Structure determination of organic molecules is normally achieved using spectroscopic techniques such as mass spectrometry, which defines the molecular formula, and nuclear magnetic resonance (NMR) spectroscopy which is the molecular cousin of MRI (magnetic resonance imaging). Each carbon and hydrogen atom in a molecule has a defined frequency in the NMR spectrum. Using sophisticated variants of this technique, one can determine how hydrogen and carbon atoms are connected together, thus mapping out the molecular structure. However, when there are few hydrogen atoms in the molecule, as occurred in this case, these techniques fail to come up with a unique solution, meaning that other methods are needed to solve the problem.

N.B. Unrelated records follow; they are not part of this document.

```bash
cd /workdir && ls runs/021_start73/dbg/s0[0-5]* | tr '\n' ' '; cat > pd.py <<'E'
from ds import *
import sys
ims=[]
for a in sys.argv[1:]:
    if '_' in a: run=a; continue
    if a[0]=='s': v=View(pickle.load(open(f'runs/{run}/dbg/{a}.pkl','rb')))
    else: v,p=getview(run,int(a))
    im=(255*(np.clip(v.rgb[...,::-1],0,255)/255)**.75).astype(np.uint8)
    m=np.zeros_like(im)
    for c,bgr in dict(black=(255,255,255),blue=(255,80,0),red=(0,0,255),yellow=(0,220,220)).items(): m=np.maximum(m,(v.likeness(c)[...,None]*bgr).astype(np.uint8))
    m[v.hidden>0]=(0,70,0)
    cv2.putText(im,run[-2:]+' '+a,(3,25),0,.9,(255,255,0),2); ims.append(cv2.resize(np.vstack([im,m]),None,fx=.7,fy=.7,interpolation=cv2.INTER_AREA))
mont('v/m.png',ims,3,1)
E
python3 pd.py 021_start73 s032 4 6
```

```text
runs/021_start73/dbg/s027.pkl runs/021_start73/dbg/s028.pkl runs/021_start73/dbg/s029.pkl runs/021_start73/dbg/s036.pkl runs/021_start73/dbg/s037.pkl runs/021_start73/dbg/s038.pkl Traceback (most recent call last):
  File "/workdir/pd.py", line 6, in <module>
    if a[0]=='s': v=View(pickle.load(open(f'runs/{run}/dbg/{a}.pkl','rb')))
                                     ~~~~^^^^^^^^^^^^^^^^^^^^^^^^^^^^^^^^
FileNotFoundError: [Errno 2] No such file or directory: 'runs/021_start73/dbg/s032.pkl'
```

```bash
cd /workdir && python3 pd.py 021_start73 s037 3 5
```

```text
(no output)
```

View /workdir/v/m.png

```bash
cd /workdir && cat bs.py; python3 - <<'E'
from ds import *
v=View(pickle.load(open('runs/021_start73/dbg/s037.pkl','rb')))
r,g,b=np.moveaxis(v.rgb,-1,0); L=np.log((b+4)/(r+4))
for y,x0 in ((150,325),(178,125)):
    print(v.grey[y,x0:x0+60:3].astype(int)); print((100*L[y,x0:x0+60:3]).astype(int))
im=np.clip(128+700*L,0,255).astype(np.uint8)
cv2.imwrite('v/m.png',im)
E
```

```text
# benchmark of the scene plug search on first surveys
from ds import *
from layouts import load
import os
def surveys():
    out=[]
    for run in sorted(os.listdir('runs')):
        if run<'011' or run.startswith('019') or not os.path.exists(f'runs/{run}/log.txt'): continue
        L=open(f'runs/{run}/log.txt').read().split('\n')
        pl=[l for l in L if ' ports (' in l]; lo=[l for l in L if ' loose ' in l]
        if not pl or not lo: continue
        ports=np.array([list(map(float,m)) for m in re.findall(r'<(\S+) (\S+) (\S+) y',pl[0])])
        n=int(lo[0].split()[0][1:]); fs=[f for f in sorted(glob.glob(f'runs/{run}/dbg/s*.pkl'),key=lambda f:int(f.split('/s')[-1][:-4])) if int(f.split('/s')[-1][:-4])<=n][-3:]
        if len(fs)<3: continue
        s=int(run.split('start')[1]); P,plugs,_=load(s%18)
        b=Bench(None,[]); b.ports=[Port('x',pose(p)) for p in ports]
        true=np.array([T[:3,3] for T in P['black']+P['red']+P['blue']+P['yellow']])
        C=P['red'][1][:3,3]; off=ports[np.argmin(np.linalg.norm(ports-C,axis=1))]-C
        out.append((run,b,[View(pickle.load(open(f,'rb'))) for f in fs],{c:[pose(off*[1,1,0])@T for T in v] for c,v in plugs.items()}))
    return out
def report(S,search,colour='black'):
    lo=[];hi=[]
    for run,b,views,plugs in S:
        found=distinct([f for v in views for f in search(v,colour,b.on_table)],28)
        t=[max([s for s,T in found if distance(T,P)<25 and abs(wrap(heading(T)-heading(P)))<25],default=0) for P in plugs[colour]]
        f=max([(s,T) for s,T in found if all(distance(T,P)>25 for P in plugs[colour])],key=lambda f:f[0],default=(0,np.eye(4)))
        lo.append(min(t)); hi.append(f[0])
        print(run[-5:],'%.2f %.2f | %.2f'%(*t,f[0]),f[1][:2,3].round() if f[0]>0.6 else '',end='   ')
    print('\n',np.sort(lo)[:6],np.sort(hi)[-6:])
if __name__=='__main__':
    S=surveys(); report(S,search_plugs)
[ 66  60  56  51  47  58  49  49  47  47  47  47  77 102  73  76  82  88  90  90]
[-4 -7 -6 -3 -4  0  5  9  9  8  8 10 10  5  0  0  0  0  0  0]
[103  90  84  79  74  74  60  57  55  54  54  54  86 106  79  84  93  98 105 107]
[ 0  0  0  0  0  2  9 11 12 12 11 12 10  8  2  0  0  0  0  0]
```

Imaging the "anatomy" of a molecule
The AFM uses a sharp tip attached to a small spring to measure the tiny forces between the tip and the sample, such as a molecule, to create an image. To image the chemical structure of a molecule with an AFM, it is necessary to operate in very close proximity to the molecule -- the range, where chemical interactions give significant contributions to the forces, is less than a nanometer. To achieve this, IBM scientists increased the sensitivity of the tip by deliberately picking up a carbon monoxide (CO) molecule. When close enough to the sample, the CO-terminated tip is able to sense tiny repulsive forces. In this way, the CO-terminated tip resolves the individual atoms within the investigated molecule, revealing its atomic-scale chemical structure.
IBM and nanotechnology
Scientists have been striving to "see" and manipulate atoms and molecules to extend human knowledge and push the frontiers of manufacturing capabilities to the nanometer regime. IBM has been a pioneer in nanoscience and nanotechnology ever since the development of the scanning tunneling microscope in 1981 by IBM Fellows Gerd Binnig and Heinrich Rohrer at IBM Research – Zurich. For this invention, which made it possible to image individual atoms, Binnig and Rohrer were awarded the Nobel Prize in Physics in 1986. The AFM, an offspring of the STM, was invented by Binnig in 1986. The STM is widely regarded as the instrument that opened the door to the nanoworld. A new facility for world-class collaborative nanoscale research will open in 2011 on the campus of IBM Research – Zurich. The new nanotech center is part of a strategic partnership in nanotechnology with ETH Zurich, one of Europe's premier technical universities.
The scientific paper entitled "Organic structure determination using atomic-resolution scanning probe microscopy" by L. Gross, F. Mohn, N. Moll, G. Meyer, R. Ebel, W. M. Abdel-Mageed and M. Jaspars, appeared online in Nature Chemistry, DOI: 10.1038/NCHEM.765 (1 August 2010).
* The original samples came from Prof. Koki Horikoshi at JAMSTEC in Japan - using the deep submersible, Kaiko.